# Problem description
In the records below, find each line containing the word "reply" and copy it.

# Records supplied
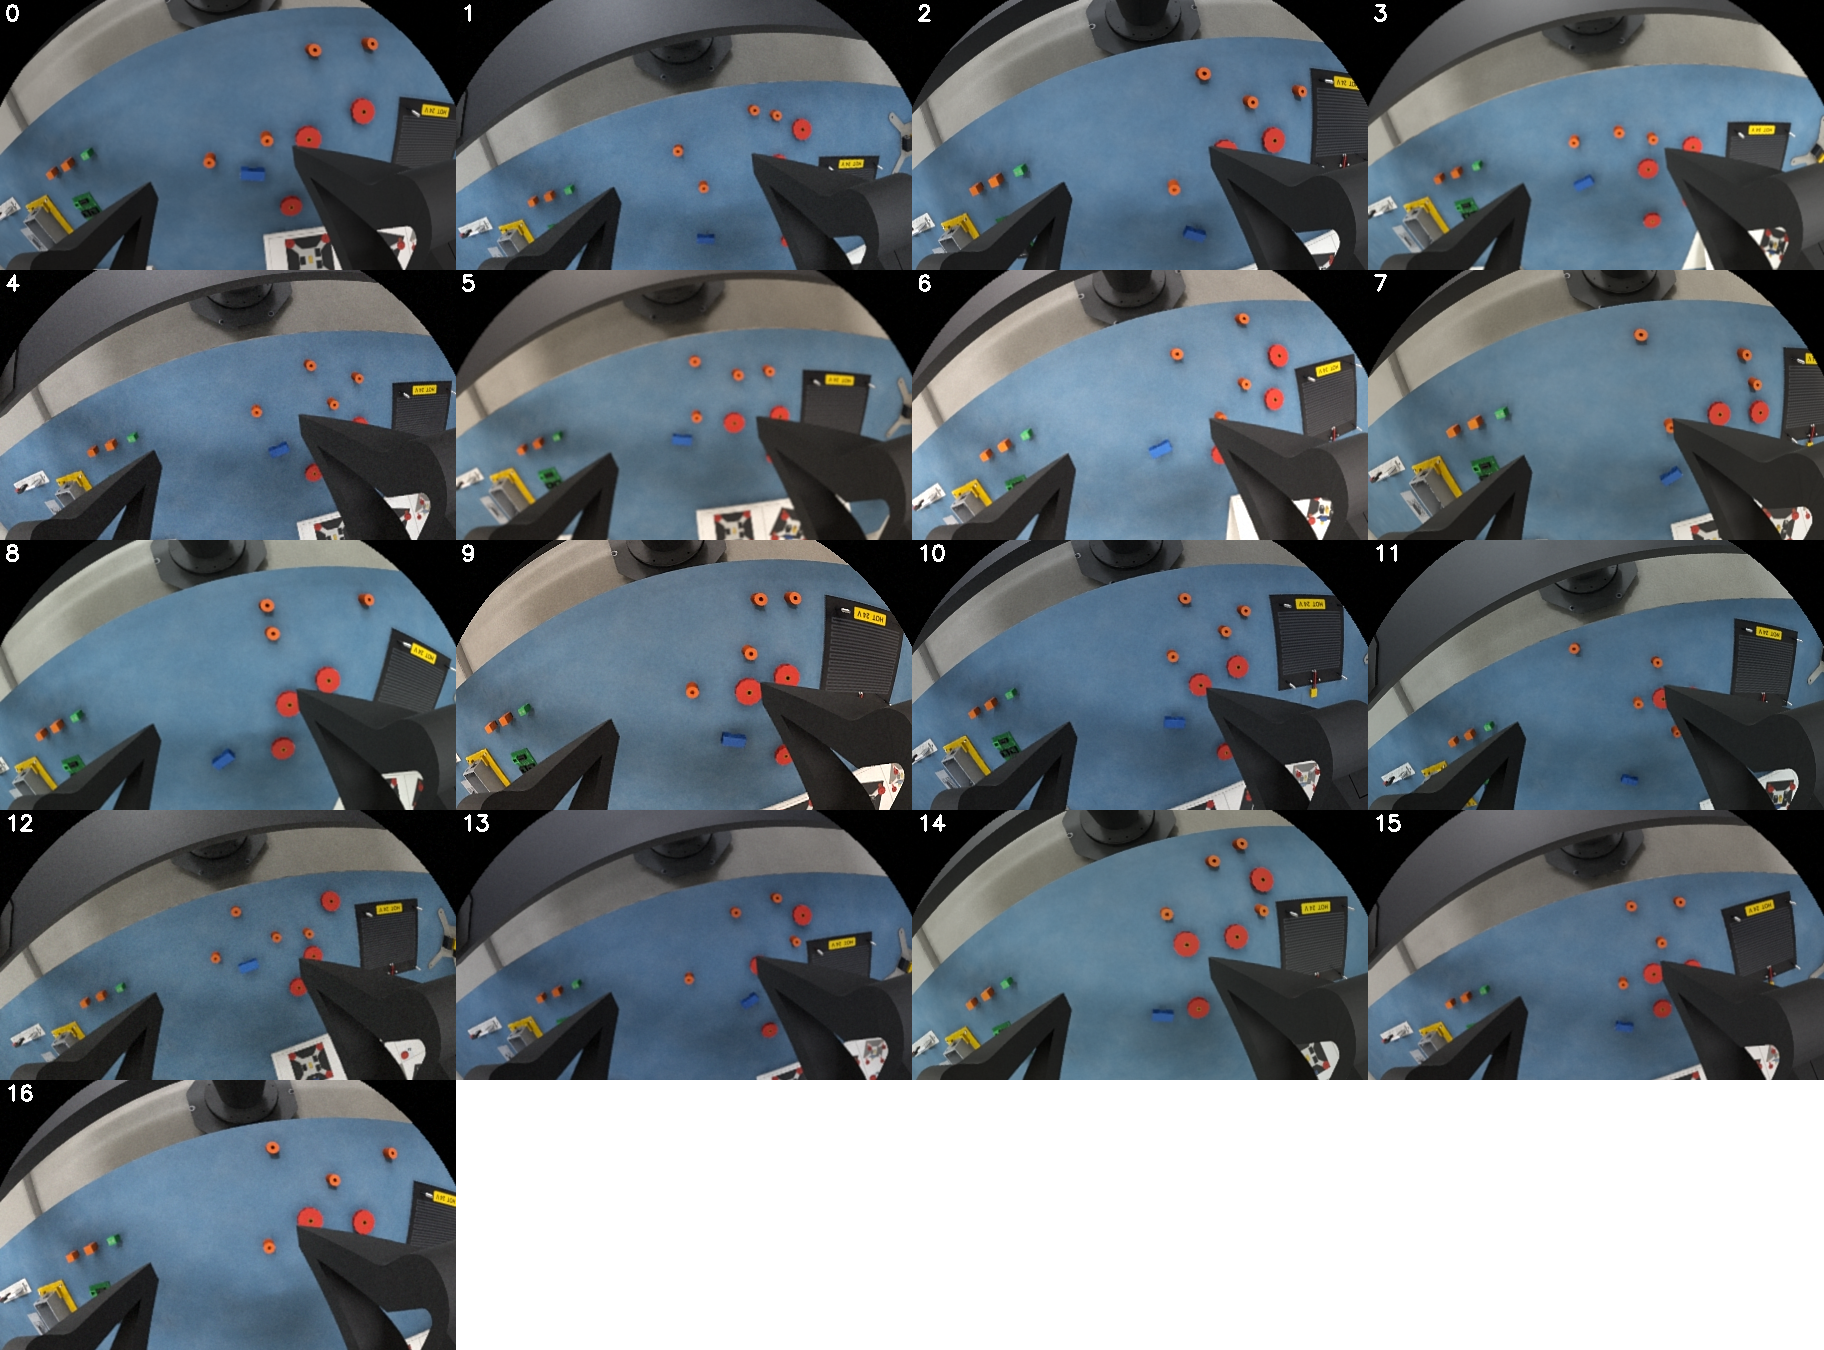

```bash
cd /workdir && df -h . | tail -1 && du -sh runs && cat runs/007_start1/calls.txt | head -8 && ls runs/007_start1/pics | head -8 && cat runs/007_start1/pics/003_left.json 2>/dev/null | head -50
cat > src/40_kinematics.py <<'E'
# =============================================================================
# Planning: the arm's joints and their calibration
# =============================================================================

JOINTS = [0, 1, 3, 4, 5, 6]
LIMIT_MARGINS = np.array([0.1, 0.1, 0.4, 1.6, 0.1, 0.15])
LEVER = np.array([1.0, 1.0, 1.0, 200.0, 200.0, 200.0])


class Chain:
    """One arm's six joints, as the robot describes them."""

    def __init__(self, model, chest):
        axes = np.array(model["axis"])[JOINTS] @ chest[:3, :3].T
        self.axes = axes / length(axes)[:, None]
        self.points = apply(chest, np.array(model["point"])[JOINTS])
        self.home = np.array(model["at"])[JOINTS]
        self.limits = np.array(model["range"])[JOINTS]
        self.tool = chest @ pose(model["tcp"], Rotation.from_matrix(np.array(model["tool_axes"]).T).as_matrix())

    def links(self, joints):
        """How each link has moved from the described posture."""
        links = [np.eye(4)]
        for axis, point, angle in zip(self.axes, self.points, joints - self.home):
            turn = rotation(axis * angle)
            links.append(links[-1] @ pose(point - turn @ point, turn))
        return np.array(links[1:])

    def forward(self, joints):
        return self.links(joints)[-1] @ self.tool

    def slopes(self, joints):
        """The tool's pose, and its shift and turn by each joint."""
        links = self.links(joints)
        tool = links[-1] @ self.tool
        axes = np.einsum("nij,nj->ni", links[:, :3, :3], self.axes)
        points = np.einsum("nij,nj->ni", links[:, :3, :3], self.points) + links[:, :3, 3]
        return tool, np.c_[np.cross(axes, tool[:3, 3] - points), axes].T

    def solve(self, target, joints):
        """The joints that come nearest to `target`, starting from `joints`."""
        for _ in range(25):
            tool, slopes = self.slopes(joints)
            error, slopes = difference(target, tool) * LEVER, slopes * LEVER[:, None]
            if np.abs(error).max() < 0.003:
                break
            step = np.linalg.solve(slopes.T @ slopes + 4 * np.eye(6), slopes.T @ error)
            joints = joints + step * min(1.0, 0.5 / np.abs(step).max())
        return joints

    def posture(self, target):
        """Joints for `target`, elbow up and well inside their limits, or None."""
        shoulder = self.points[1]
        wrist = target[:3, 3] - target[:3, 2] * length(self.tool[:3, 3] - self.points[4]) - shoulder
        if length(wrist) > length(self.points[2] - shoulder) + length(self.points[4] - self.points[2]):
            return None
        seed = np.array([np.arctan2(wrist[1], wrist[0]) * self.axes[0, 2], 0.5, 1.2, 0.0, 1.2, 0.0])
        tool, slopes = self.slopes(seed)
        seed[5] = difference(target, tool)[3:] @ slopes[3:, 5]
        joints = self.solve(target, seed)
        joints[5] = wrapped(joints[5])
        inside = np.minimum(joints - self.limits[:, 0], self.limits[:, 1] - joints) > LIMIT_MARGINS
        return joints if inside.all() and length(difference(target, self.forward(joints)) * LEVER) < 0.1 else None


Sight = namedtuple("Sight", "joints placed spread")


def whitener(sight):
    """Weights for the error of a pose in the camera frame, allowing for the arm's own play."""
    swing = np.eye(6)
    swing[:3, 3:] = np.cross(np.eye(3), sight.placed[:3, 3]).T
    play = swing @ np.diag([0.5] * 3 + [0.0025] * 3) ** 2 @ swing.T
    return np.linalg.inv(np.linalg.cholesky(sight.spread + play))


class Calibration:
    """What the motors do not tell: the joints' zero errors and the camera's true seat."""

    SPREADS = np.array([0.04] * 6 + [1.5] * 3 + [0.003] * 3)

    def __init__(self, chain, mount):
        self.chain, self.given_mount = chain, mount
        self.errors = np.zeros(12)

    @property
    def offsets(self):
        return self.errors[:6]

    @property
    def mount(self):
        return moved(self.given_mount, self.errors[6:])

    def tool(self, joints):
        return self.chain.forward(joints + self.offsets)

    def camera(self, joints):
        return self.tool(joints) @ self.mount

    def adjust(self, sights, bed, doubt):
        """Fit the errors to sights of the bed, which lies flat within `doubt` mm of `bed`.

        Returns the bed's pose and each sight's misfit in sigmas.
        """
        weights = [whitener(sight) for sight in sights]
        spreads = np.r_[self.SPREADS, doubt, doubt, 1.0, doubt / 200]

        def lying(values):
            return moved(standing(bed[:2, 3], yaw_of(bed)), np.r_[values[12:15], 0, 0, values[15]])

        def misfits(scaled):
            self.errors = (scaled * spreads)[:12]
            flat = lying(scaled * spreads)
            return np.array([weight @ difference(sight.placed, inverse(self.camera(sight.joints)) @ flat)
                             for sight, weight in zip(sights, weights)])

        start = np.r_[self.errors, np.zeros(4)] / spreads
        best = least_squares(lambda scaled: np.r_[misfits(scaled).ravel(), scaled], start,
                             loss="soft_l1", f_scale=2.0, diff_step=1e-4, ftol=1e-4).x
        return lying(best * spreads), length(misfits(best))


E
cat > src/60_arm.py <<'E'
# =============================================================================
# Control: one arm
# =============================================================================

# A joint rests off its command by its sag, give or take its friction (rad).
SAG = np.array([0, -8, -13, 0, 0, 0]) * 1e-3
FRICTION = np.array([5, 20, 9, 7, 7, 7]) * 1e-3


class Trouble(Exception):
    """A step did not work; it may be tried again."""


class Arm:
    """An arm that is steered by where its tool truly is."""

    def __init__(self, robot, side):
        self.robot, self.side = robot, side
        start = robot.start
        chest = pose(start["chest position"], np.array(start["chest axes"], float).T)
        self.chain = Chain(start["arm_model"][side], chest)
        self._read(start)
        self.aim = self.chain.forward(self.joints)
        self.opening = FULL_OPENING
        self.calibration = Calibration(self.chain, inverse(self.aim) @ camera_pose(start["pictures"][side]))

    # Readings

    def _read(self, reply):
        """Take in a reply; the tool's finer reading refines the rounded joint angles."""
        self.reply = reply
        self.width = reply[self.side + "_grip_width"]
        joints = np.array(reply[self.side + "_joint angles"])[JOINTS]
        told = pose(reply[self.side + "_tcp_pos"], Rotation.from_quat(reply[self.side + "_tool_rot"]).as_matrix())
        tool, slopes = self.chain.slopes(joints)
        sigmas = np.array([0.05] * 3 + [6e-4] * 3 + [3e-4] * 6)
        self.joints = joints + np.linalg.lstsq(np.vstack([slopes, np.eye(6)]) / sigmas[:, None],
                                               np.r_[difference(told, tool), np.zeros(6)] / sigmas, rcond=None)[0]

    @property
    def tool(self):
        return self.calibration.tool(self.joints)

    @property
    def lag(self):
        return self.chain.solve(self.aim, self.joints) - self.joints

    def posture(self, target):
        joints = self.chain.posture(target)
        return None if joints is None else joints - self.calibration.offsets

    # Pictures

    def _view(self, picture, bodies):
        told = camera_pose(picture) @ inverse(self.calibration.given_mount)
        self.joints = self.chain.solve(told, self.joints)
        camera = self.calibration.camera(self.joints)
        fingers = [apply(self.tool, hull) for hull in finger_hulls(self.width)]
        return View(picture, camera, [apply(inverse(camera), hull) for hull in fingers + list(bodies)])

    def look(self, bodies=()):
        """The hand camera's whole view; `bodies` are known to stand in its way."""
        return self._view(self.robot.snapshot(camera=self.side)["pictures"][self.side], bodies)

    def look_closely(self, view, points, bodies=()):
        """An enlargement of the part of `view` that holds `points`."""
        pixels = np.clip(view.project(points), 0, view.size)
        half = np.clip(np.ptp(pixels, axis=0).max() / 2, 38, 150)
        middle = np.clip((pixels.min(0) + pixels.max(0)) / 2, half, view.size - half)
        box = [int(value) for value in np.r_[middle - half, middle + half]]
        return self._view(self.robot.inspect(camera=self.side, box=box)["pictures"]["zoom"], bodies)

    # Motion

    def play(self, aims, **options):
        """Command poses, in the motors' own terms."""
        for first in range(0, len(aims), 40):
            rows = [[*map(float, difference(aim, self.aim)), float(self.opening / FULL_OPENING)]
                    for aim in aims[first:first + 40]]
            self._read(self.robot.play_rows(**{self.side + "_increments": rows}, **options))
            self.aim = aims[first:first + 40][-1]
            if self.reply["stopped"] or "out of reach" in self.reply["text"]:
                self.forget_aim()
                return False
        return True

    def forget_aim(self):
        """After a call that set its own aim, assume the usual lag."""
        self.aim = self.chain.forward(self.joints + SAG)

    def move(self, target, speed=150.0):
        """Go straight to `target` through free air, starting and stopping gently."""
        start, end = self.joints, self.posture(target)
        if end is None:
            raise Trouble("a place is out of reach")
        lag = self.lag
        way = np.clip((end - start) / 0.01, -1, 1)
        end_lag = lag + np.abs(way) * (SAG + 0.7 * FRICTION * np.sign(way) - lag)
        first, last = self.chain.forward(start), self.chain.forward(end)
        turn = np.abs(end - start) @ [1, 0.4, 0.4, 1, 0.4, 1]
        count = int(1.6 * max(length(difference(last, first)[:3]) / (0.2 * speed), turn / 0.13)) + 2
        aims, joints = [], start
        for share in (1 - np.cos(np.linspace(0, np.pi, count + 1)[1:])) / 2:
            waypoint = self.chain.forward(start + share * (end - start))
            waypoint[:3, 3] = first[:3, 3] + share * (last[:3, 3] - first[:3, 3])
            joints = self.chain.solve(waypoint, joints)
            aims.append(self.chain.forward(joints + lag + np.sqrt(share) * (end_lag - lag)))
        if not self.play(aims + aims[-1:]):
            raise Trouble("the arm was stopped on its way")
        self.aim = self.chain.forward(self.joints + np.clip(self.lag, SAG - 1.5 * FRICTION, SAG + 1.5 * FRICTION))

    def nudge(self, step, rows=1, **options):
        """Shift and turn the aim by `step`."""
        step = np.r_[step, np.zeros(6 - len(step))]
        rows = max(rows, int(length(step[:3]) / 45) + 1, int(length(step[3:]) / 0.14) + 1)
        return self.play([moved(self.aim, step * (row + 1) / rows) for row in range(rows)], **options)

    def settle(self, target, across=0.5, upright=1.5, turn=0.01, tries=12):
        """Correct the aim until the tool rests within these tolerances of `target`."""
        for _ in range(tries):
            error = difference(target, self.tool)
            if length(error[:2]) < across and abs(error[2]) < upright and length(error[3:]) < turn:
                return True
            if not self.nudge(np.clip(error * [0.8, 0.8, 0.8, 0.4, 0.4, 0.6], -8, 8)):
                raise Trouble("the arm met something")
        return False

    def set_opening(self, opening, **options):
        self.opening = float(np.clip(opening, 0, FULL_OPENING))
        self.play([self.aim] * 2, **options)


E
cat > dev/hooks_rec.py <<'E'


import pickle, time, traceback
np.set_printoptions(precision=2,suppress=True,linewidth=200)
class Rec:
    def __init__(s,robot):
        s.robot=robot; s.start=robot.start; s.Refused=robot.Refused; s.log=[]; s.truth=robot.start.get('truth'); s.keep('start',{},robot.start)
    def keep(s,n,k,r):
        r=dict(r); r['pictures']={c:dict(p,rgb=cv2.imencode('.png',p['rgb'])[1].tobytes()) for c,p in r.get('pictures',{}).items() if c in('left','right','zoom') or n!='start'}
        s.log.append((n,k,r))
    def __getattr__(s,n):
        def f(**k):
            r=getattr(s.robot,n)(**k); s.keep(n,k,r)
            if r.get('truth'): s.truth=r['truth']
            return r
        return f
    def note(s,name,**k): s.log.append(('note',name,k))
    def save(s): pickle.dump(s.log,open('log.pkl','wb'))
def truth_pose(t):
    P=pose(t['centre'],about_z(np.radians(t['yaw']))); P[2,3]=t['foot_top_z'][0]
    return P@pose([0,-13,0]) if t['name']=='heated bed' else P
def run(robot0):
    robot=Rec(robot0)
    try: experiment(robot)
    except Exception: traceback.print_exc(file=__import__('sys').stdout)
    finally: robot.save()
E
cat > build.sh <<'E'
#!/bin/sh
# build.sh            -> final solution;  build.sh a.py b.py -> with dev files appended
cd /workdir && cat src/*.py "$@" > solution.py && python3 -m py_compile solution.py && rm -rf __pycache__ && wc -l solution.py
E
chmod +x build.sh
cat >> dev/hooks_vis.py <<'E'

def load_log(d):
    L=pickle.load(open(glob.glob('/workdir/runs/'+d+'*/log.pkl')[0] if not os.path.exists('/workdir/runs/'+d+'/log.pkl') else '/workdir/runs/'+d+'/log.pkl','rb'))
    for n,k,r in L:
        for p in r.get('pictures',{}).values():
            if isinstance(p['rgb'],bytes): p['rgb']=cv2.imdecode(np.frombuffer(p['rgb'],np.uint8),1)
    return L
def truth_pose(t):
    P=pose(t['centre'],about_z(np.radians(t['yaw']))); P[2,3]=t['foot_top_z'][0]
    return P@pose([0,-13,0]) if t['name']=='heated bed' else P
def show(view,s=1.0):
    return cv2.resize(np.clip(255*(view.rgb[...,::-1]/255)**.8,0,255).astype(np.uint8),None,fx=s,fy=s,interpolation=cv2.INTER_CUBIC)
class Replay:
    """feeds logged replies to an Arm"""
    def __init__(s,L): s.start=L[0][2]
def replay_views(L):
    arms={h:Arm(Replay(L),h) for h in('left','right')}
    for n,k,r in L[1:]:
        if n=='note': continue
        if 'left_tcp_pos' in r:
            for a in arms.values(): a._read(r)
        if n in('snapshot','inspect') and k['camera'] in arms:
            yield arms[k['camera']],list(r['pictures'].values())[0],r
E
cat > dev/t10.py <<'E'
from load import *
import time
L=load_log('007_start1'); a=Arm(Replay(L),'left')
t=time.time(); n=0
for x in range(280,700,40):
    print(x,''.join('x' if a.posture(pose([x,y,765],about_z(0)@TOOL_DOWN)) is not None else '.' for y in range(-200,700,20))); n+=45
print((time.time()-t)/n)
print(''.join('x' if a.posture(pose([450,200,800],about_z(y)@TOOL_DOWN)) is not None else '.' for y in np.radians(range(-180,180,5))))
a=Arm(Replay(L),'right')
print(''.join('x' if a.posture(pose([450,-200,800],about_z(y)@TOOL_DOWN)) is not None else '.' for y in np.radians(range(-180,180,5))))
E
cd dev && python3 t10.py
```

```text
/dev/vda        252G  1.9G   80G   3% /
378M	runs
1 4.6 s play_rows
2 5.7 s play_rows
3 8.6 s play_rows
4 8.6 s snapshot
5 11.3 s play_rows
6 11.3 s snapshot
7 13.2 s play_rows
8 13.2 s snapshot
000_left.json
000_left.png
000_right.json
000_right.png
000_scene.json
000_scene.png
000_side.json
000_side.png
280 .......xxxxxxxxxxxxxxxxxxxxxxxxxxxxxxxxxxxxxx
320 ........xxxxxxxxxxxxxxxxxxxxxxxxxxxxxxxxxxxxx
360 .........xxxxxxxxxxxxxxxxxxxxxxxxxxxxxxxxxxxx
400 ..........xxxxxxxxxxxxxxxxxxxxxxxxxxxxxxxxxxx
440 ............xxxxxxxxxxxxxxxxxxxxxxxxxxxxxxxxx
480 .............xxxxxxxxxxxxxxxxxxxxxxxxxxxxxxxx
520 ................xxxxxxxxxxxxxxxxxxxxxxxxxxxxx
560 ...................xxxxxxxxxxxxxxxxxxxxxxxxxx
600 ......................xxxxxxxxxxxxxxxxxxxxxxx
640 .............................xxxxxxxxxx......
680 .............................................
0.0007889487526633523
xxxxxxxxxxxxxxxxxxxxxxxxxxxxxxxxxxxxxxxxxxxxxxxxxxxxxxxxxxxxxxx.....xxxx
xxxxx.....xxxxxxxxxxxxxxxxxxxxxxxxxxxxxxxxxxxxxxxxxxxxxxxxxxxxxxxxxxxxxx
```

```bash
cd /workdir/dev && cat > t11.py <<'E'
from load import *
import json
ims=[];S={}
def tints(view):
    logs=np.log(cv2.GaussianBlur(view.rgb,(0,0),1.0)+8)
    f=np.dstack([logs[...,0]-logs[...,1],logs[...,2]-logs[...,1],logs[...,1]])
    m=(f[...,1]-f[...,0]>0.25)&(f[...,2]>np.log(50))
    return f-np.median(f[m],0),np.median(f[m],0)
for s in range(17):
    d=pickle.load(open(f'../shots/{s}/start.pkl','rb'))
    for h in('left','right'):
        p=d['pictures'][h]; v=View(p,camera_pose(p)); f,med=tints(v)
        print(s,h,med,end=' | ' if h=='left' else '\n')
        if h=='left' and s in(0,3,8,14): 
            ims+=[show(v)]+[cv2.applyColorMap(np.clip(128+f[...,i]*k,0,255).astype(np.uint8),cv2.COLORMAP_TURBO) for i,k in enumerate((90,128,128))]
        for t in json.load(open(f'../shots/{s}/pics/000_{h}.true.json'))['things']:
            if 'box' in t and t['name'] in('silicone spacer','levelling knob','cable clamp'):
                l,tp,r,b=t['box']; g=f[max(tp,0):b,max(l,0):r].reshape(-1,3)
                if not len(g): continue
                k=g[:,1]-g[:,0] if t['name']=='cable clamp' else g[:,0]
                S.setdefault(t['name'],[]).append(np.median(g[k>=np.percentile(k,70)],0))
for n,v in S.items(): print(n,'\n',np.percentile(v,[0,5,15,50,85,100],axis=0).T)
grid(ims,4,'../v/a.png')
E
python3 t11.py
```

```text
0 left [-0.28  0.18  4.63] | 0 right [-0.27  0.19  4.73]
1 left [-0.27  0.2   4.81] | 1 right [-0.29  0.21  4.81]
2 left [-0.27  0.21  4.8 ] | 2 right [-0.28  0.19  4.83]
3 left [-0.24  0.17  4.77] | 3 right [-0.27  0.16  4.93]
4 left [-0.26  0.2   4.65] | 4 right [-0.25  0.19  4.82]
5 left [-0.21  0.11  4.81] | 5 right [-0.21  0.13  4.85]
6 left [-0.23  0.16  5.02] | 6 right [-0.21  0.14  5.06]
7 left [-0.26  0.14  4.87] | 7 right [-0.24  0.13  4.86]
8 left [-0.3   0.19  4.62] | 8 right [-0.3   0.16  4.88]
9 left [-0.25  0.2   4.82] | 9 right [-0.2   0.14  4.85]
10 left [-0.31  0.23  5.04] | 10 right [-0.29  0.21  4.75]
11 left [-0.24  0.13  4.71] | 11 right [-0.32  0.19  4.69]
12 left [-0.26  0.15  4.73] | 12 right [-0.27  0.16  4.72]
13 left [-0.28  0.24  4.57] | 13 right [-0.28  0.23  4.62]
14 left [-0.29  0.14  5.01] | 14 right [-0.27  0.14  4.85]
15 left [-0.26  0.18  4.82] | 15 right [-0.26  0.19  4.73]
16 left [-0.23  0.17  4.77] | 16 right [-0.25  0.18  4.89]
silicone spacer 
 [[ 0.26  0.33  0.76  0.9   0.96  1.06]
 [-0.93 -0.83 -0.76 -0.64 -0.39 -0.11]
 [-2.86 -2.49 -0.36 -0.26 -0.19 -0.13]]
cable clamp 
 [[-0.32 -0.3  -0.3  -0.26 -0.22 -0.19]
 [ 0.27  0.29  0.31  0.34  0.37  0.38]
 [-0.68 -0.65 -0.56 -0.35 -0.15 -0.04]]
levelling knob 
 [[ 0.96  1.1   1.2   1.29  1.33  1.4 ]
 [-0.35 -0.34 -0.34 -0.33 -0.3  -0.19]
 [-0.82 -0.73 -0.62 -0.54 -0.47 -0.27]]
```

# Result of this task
    def _read(self, reply):
        """Take in a reply; the tool's finer reading refines the rounded joint angles."""
        self.reply = reply
        self.width = reply[self.side + "_grip_width"]
        joints = np.array(reply[self.side + "_joint angles"])[JOINTS]
        told = pose(reply[self.side + "_tcp_pos"], Rotation.from_quat(reply[self.side + "_tool_rot"]).as_matrix())
            if self.reply["stopped"] or "out of reach" in self.reply["text"]:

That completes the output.